SIA Weekly: A Look at USDCAD and Lumber

For this week’s Equity Leaders Weekly, we are not short of things to write about, however will turn our attention specifically to U.S./Canada trade relations, the impact on the United States Dollar/Canadian Dollar (USDCAD), and the implication on specific sectors that may be influenced by the Trump administration moving forward. We will begin by exploring the recent movement in the USDCAD relationship and then turn our attention to the Lumber Continuous Contract (LB.F) and explore the impact this cross border relationship is having on a specific sector that is vital to the Canadian Economy and employment, especially in the western provinces.

United States Dollar/Canadian Dollar (USDCAD)

Holding true to his beliefs that protectionist policies will keep “jobs and wealth inside the United States,” President Donald Trump and his administration have caused a flurry of activity within the currency markets over the past few trading days. The Canadian Dollar shed more than a cent as news of the tariffs initially spread. Monday’s announcement regarding softwood lumber tariffs, following Mr. Trump attacking Canada on the what he calls “price fixing” within its dairy industry, which was just the start. On Wednesday, it was revealed that the President and his administration have prepared a draft executive order to withdraw from the North America Free Trade Agreement completely.

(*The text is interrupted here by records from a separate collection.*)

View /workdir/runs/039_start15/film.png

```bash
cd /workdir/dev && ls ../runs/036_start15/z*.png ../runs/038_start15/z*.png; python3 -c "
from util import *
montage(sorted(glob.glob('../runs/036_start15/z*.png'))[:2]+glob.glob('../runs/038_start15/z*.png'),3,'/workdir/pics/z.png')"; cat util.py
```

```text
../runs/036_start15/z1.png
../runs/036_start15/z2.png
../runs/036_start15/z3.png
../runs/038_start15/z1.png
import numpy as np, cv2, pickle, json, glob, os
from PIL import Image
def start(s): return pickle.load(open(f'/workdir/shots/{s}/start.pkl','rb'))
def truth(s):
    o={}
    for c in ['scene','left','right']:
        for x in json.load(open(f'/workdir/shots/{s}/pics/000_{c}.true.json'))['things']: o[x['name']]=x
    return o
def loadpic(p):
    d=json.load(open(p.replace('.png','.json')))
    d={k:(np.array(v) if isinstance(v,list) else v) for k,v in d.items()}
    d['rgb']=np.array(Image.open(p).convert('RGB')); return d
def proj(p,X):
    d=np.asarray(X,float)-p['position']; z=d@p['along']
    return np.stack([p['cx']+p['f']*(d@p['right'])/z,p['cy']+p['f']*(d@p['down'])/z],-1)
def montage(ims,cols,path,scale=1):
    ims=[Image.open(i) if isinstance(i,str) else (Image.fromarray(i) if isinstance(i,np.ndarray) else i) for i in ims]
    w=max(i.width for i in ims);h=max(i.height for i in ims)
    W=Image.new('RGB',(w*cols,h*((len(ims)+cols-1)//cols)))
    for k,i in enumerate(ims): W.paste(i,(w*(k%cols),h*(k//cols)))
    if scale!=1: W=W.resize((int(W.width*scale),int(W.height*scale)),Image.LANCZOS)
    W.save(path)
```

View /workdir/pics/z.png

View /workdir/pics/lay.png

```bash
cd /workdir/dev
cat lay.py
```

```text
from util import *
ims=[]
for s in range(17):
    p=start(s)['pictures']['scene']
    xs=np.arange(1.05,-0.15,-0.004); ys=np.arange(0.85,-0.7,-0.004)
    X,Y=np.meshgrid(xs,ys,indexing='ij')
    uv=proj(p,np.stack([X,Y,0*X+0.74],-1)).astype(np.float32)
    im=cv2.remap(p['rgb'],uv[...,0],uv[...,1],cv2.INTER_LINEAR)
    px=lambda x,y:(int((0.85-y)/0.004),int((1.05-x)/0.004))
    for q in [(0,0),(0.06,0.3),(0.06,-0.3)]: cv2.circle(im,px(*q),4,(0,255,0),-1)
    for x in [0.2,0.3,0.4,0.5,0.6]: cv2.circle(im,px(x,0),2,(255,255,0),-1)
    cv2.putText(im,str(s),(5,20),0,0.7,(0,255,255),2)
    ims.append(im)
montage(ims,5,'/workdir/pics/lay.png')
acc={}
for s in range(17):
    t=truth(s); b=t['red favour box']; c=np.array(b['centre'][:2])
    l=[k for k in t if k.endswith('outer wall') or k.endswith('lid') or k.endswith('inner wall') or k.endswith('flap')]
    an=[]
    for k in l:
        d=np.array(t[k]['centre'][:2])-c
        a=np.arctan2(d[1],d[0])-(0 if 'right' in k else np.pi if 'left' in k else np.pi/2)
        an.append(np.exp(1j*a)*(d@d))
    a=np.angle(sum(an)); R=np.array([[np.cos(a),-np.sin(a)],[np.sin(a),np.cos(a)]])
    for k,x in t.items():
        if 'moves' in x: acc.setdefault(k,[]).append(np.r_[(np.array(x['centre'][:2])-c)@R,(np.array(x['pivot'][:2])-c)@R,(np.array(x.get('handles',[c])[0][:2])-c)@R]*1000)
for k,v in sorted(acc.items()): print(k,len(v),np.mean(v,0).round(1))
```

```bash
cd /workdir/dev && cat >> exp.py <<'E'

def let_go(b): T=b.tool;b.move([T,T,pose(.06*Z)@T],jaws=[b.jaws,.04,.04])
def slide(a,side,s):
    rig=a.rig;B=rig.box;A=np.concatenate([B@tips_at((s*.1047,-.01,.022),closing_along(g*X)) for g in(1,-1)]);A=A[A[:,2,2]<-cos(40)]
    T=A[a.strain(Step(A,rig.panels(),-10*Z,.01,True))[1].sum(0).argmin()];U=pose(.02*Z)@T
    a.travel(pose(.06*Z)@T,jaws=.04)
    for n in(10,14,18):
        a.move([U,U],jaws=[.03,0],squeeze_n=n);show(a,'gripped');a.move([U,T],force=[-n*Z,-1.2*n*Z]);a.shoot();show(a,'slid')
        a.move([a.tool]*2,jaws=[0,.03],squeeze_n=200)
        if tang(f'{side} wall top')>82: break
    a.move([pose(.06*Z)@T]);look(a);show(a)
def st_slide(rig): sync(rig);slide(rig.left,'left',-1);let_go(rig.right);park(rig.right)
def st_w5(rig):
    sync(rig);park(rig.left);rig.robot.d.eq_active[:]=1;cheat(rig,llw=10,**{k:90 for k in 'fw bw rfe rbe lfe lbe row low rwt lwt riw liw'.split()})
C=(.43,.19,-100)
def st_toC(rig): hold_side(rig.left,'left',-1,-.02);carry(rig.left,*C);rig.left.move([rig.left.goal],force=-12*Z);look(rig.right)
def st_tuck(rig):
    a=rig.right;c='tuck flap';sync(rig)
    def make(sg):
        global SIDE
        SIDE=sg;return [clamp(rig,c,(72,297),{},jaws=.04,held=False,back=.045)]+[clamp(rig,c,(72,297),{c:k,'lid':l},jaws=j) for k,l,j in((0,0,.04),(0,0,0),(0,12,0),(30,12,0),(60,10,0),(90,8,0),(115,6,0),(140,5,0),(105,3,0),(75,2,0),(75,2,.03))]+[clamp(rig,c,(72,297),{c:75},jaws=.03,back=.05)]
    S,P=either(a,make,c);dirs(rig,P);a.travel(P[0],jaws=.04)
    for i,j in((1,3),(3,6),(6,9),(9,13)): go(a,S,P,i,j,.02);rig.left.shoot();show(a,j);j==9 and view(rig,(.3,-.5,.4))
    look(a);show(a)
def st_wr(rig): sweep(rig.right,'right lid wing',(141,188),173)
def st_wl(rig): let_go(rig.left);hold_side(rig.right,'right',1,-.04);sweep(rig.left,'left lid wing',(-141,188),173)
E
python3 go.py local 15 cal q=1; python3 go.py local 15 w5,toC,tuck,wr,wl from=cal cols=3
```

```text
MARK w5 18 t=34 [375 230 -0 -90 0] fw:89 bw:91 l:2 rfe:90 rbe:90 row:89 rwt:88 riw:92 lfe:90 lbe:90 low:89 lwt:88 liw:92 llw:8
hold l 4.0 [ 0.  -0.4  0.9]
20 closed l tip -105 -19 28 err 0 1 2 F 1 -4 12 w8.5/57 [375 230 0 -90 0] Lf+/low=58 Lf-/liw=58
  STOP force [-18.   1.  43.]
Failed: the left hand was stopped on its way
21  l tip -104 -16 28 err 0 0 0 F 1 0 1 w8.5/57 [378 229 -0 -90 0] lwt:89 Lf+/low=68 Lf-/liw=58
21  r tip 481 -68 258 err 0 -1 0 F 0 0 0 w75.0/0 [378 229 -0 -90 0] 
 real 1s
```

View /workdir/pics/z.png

A week ago, the U.S. President called NAFTA a “disaster,” stating Tuesday at the White House “People don’t realize, Canada’s been very rough on the United States. People always think of Canada as being wonderful – so do I, I love Canada – but they’ve outsmarted our politicians for many years.” An order of this nature would not immediately pull the U.S. from NAFTA, however this might give Canada and Mexico a six-month notice period of the US’s intent to withdraw. The immediate impact on the Canadian Dollar with all of this coming from south of the border has been one of immediate and continued weakness so far.

The last time we looked at the United States Dollar/Canadian Dollar (USDCAD) relationship was on January 18th, 2017. At the time the USDCAD was in a falling column of O’s and sitting right at support of ~1.30. Now the tides have turned and we are back into a rising column of X’s and once again approaching a rather strong level of resistance between at 1.3645. A push through this level could see the next level of resistance at ~1.40 and then at the upper range of 1.4629, if we see continued weakness for the Canadian Dollar. Support can still be found just past 1.30 and then again at 1.2601.


Lumber Continuous Contract (LB.F)

It should be noted that the last time we explored the Lumber Continuous Contract (LB.F) specifically in the ELW was back in January of 2010. However, recall we made mention of the recently expired 10-year old Soft Lumber Trade Agreement in our publication from November 10, 2016, titled “Opportunities in a Changing World” (For SIACharts' subscribers this can be found under the Marketing › Materials area). In this article, we reference a few points of concern regarding President Trump’s anticipated protectionist measures. This week, Mr. Trump and his administration delivered this anticipated announcement regarding the intention to levy a 20% tariff against soft wood lumber imports.

As mentioned above, the Canadian Dollar fell immediately, setting off a new wave of weakness. Correspondingly, we saw the LB.F trade with some weakness as well. However, we saw specific lumber companies trade to the upside. This came as a surprise to some, although not to the lumber producers themselves who may have priced in the lumber duties in advance with some market participants seeing 20% as “low” relative to a tariff that could have been much higher or they were anticipating. Upon closing Tuesday, a few lumber producers were up significantly in the face of a weakening dollar: Canfor was up 9.46% with West Fraser closing up 8.5%.

For the most part, LB.F has seen continued strength through 2017 so far, with a move of 25% to the upside since February alone. Although a bit of selling has taken place in the face of the new tariff announcement, relative strength still prevails. Currently approaching resistance at 412.80, LB.F is approaching levels not seen since the mid 2000’s and a push through 412.80 could see resistance next at 446.83. Support comes in at 366.56 and 352.32. With a positive SMAX of 10, LB.F is exhibiting near-term strength across the asset classes.